I believe in an America that is officially neither Catholic, Protestant nor Jewish–where no public official either requests or accepts instructions on public policy from the Pope, the National Council of Churches or any other ecclesiastical source–where no religious body seeks to impose its will directly or indirectly upon the general populace or the public acts of its officials–and where religious liberty is so indivisible that an act against one church is treated as an act against all.
For while this year it may be a Catholic against whom the finger of suspicion is pointed, in other years it has been, and may someday be again, a Jew–or a Quaker–or a Unitarian–or a Baptist. It was Virginia’s harassment of Baptist preachers, for example, that helped lead to Jefferson’s statute of religious freedom. Today I may be the victim- -but tomorrow it may be you–until the whole fabric of our harmonious society is ripped at a time of great national peril.
Many were suspicious of Kennedy at the time, suggesting that he might be more loyal to Rome than to the Constitution of the United States. He shot down that notion, vowing that if the office “would require me to either violate my conscience or violate the national interest, then I would resign the office.” He went on to say, “I do not intend to apologize for these views to my critics of either Catholic or Protestant faith — nor do I intend to disavow either my views or my church in order to win this election. ”

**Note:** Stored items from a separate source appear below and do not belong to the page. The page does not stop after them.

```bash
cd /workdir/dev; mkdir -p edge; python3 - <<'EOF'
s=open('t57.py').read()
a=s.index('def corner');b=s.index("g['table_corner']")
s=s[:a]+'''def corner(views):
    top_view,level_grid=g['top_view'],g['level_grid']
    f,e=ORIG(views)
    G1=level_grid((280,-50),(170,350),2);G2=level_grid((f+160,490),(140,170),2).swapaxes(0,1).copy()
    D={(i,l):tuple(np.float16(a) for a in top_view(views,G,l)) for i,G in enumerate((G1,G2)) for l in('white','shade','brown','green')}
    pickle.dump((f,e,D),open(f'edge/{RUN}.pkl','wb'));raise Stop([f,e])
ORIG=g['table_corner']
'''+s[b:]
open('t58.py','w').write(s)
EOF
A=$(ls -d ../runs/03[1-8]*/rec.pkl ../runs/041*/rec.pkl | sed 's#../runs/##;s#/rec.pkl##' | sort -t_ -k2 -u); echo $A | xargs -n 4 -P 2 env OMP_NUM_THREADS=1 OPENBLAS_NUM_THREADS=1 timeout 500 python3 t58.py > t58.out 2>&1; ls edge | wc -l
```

Nor should he have. Nor should Buescher or any other American. But that’s where we are in 2018 America — religion is being marginalized, stigmatized, and treated as though it is as abhorrent as racism.
Sasse said that his resolution is simply reaffirming with Kennedy “and with countless other Americans across 230 years — Protestant and Catholic, Jew and Muslim, Hindu and Buddhist, agnostic, atheist, and more” that “America is big enough for disagreements.”
“We are saying that we believe the U.S. government is not in the business of trying to resolve debates about heaven and hell,” he explained. “Rather, the business of the U.S. government is to preserve peace and order so that you and your neighbors can precisely wrestle about things like heaven and hell or sports loyalties or dietary preferences.”
“If a senator has a problem with this resolution, you’re probably in the wrong line of work, because this is what America is,” Sasse challenged. “This is a super-basic point — no religious tests. If someone has a problem with this resolution, what other parts of the Constitution are you against? Freedom of the press? Women’s right to vote? Freedom of speech? This isn’t hard. No religious test for serving on the federal bench.”
Sasse’s resolution was approved without objection in the Senate. It remains to be seen whether Democratic senators will abide by the sense of the resolution in future confirmation hearings.